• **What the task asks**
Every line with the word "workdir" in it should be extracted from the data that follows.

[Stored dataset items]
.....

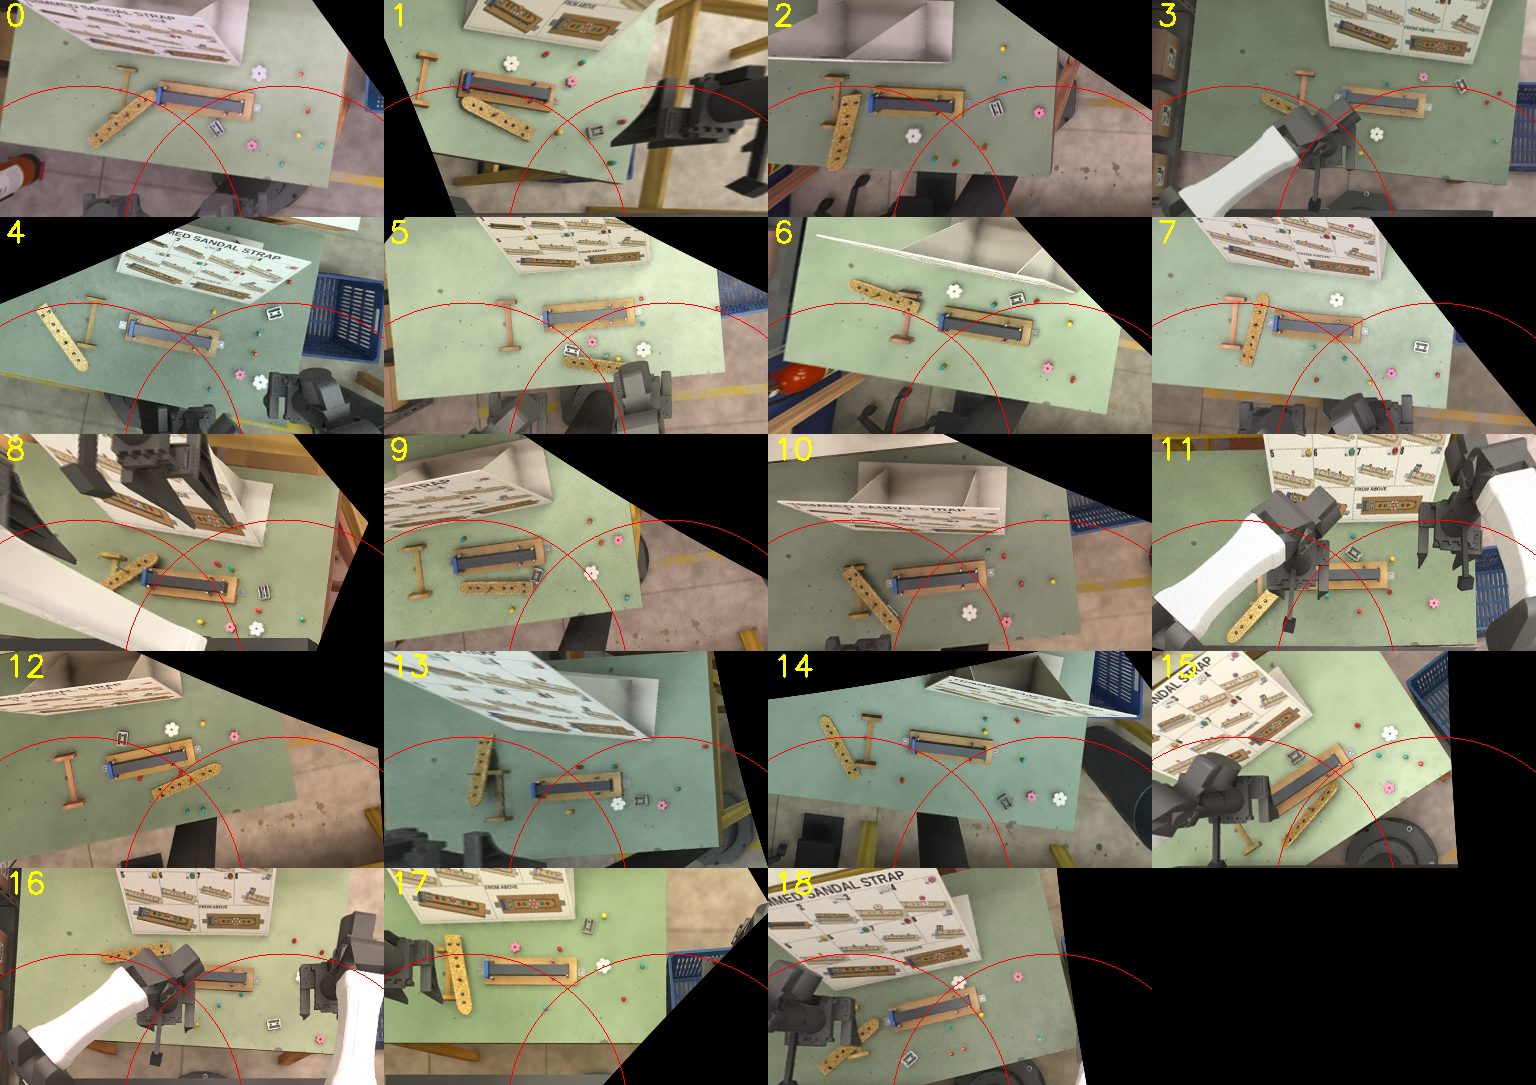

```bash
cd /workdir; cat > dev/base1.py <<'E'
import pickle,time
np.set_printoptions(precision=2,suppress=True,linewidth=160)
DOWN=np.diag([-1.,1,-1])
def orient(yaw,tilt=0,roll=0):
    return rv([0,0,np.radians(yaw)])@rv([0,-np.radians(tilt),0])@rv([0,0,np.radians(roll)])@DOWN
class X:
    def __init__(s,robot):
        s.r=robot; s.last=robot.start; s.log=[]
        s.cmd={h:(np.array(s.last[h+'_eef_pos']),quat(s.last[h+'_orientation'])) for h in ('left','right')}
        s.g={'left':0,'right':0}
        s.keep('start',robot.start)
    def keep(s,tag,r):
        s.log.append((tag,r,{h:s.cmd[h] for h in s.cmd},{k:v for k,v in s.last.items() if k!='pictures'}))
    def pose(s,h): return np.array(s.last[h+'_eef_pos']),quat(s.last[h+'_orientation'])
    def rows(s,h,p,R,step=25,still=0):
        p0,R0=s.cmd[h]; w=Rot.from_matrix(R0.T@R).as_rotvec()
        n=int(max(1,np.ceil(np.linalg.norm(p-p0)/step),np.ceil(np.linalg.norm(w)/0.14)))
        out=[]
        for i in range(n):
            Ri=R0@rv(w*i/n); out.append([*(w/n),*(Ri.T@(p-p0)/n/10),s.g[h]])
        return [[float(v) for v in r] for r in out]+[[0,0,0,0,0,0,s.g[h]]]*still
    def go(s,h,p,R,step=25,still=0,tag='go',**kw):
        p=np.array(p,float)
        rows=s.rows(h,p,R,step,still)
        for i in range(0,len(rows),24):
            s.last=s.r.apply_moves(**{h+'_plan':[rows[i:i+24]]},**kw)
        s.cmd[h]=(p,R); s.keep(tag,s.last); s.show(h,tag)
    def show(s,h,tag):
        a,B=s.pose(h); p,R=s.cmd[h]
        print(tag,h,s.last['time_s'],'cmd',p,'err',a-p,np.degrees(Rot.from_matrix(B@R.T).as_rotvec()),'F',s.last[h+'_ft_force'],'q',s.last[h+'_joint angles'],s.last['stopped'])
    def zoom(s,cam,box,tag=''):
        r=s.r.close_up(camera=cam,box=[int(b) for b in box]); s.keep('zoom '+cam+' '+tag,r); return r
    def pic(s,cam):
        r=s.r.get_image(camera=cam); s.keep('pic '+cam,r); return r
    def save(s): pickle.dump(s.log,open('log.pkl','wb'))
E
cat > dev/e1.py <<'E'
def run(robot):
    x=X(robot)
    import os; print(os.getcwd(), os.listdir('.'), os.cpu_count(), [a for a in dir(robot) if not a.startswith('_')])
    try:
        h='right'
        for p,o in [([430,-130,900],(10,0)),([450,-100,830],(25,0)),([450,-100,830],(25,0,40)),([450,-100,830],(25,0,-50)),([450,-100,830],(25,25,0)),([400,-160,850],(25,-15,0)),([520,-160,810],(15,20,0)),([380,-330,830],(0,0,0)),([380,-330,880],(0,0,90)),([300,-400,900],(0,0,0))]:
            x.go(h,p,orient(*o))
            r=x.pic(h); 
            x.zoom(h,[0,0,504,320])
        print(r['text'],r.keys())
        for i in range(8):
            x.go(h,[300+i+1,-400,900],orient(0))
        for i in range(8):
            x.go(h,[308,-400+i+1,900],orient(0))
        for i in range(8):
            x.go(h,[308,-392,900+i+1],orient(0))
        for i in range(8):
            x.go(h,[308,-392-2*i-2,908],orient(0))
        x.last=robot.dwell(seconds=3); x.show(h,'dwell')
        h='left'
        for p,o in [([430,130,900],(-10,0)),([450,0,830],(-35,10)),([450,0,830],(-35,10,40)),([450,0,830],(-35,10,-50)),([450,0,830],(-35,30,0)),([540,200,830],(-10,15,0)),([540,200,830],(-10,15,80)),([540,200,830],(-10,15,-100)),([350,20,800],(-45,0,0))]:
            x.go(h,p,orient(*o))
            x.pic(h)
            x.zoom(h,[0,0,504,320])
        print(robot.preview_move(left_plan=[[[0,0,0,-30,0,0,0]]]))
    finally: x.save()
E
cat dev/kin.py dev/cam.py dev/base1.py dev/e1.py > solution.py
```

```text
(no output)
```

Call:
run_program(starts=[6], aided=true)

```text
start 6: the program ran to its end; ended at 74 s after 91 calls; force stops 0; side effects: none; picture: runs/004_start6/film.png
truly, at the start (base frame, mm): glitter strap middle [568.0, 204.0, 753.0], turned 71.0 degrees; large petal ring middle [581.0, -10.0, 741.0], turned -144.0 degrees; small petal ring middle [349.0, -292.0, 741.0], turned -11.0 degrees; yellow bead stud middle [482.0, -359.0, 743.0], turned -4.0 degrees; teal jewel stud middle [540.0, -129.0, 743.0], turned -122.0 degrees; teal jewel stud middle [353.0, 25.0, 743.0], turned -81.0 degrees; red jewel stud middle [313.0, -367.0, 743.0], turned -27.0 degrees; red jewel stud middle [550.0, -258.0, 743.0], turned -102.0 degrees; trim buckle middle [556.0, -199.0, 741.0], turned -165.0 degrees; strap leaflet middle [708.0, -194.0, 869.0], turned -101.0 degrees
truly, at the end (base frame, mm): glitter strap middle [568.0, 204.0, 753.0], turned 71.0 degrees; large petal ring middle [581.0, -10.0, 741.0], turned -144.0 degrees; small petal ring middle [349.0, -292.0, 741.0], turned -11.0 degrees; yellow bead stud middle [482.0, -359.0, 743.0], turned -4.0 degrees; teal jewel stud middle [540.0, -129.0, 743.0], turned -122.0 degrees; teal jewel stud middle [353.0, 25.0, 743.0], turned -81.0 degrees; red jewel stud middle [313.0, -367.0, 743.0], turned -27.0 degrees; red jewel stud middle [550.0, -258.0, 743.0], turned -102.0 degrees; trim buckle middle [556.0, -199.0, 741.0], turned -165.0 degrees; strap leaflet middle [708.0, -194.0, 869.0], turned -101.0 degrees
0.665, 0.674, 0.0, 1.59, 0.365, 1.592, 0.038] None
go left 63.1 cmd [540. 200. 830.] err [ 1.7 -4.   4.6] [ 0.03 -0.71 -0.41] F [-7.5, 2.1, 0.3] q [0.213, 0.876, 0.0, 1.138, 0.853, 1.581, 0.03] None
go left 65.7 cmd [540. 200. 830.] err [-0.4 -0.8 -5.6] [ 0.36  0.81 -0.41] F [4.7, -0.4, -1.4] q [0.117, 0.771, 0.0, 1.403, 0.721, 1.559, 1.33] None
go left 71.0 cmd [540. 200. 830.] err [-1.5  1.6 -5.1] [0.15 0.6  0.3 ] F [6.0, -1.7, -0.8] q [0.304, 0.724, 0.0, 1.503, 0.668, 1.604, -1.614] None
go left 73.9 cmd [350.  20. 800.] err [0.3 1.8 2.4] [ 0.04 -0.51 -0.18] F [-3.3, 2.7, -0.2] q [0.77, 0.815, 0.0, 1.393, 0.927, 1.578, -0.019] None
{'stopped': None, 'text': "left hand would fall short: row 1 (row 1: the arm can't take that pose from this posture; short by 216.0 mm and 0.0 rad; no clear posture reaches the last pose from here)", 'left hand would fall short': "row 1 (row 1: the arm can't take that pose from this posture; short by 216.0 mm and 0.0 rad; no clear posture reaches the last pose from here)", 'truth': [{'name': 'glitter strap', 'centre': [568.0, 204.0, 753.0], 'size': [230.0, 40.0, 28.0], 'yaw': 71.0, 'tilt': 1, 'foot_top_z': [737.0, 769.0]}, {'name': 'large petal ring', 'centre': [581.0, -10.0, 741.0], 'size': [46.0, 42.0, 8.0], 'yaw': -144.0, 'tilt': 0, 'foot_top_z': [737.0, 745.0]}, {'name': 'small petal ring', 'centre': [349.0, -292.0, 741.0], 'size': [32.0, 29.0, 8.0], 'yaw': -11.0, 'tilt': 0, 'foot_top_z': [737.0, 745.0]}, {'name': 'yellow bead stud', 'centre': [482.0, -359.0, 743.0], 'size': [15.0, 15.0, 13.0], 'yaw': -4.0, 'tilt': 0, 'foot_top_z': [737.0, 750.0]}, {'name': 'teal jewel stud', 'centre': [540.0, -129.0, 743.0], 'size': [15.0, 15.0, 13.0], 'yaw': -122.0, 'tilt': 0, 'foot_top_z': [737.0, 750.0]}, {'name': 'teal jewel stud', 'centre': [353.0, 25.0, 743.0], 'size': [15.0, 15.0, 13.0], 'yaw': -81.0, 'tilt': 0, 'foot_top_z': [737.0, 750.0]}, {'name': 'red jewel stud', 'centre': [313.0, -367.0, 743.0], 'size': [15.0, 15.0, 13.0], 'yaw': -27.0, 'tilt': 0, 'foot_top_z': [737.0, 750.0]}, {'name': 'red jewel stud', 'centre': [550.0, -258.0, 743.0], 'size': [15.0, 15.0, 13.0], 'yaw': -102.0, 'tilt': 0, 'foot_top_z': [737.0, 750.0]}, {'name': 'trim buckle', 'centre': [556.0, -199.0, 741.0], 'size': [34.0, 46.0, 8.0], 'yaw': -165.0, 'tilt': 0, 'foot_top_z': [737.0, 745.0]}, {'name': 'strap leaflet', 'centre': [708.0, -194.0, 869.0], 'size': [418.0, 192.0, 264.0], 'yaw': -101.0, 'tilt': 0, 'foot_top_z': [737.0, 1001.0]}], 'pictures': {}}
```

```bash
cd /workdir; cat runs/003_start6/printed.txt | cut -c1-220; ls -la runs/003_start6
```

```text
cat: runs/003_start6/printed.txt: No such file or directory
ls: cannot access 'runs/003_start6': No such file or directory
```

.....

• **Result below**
cd /workdir; cat > dev/base1.py <<'E'
cd /workdir; cat runs/003_start6/printed.txt | cut -c1-220; ls -la runs/003_start6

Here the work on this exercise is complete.